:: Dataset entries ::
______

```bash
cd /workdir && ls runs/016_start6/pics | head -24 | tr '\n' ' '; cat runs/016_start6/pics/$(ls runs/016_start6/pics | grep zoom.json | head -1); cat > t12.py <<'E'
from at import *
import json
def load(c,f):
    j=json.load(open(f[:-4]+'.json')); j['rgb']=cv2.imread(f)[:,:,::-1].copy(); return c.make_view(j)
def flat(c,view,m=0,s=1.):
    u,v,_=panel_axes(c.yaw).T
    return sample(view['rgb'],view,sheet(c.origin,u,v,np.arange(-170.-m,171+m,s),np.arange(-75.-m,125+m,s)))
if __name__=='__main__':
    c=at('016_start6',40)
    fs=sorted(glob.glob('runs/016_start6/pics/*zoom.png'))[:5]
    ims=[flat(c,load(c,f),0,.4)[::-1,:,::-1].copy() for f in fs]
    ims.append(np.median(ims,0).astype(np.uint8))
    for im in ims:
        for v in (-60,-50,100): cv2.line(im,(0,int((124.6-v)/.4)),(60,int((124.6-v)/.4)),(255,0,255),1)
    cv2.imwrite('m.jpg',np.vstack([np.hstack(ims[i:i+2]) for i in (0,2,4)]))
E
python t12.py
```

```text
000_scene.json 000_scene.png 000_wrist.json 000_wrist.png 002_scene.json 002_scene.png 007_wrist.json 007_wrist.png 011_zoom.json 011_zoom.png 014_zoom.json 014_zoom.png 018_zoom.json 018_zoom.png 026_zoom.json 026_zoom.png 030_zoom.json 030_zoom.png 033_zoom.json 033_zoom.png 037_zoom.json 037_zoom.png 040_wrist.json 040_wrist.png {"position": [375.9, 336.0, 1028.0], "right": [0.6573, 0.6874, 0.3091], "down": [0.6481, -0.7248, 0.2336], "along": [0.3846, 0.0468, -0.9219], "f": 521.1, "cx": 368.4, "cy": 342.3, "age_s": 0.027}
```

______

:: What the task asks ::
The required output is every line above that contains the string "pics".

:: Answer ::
cd /workdir && ls runs/016_start6/pics | head -24 | tr '\n' ' '; cat runs/016_start6/pics/$(ls runs/016_start6/pics | grep zoom.json | head -1); cat > t12.py <<'E'
    fs=sorted(glob.glob('runs/016_start6/pics/*zoom.png'))[:5]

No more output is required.